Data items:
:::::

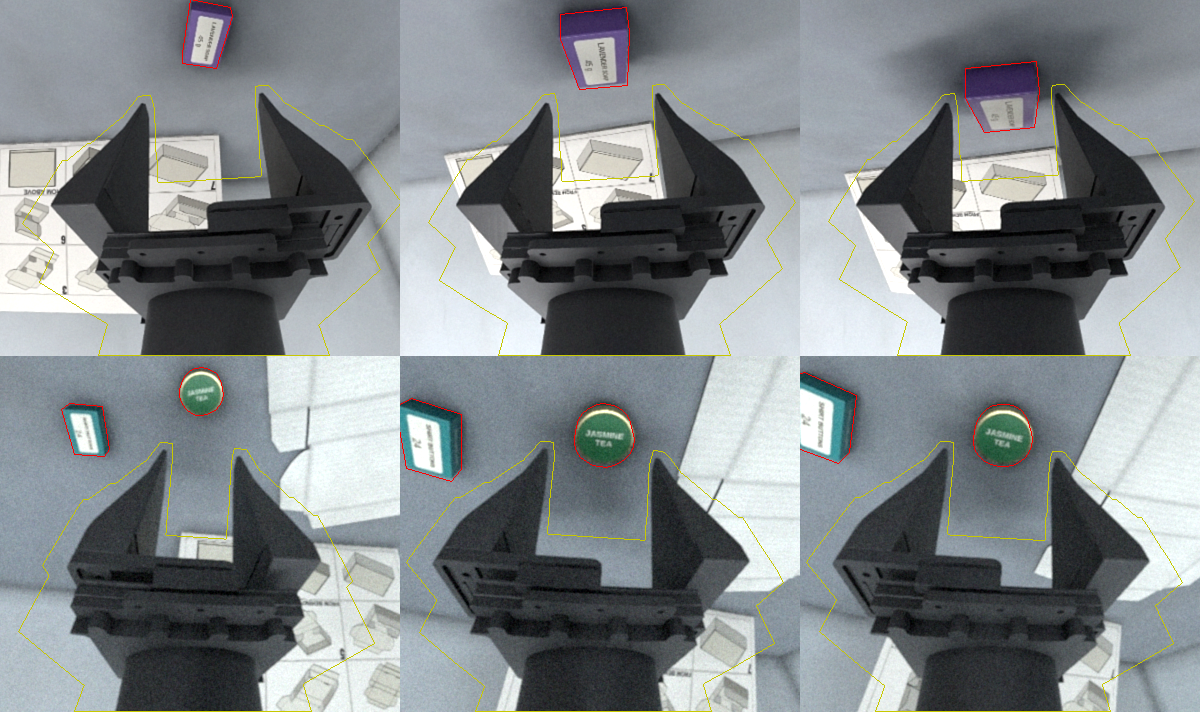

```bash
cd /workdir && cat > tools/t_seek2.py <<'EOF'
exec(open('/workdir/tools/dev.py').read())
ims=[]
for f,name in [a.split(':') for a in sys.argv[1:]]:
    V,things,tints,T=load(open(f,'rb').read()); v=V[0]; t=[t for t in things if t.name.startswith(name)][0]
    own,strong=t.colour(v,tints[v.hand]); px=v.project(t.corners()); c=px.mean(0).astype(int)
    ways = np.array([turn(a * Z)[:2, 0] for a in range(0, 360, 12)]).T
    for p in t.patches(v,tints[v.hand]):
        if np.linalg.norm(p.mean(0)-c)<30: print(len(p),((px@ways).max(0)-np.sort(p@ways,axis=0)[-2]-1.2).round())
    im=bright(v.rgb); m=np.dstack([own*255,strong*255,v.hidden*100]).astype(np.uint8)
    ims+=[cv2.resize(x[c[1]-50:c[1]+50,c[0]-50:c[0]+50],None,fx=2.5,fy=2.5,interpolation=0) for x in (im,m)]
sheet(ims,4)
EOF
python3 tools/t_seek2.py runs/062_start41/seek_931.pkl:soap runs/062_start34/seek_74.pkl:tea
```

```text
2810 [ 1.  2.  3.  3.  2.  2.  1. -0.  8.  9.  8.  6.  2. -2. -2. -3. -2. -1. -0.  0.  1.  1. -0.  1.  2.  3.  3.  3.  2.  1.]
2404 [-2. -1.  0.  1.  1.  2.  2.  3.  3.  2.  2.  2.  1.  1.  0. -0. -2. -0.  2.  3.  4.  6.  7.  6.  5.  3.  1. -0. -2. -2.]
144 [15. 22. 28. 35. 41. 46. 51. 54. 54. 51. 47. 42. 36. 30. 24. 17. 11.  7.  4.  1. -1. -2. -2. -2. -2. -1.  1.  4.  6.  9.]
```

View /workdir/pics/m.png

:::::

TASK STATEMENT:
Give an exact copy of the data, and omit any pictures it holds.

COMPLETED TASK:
```bash
cd /workdir && cat > tools/t_seek2.py <<'EOF'
exec(open('/workdir/tools/dev.py').read())
ims=[]
for f,name in [a.split(':') for a in sys.argv[1:]]:
    V,things,tints,T=load(open(f,'rb').read()); v=V[0]; t=[t for t in things if t.name.startswith(name)][0]
    own,strong=t.colour(v,tints[v.hand]); px=v.project(t.corners()); c=px.mean(0).astype(int)
    ways = np.array([turn(a * Z)[:2, 0] for a in range(0, 360, 12)]).T
    for p in t.patches(v,tints[v.hand]):
        if np.linalg.norm(p.mean(0)-c)<30: print(len(p),((px@ways).max(0)-np.sort(p@ways,axis=0)[-2]-1.2).round())
    im=bright(v.rgb); m=np.dstack([own*255,strong*255,v.hidden*100]).astype(np.uint8)
    ims+=[cv2.resize(x[c[1]-50:c[1]+50,c[0]-50:c[0]+50],None,fx=2.5,fy=2.5,interpolation=0) for x in (im,m)]
sheet(ims,4)
EOF
python3 tools/t_seek2.py runs/062_start41/seek_931.pkl:soap runs/062_start34/seek_74.pkl:tea
```

```text
2810 [ 1.  2.  3.  3.  2.  2.  1. -0.  8.  9.  8.  6.  2. -2. -2. -3. -2. -1. -0.  0.  1.  1. -0.  1.  2.  3.  3.  3.  2.  1.]
2404 [-2. -1.  0.  1.  1.  2.  2.  3.  3.  2.  2.  2.  1.  1.  0. -0. -2. -0.  2.  3.  4.  6.  7.  6.  5.  3.  1. -0. -2. -2.]
144 [15. 22. 28. 35. 41. 46. 51. 54. 54. 51. 47. 42. 36. 30. 24. 17. 11.  7.  4.  1. -1. -2. -2. -2. -2. -1.  1.  4.  6.  9.]
```

View /workdir/pics/m.png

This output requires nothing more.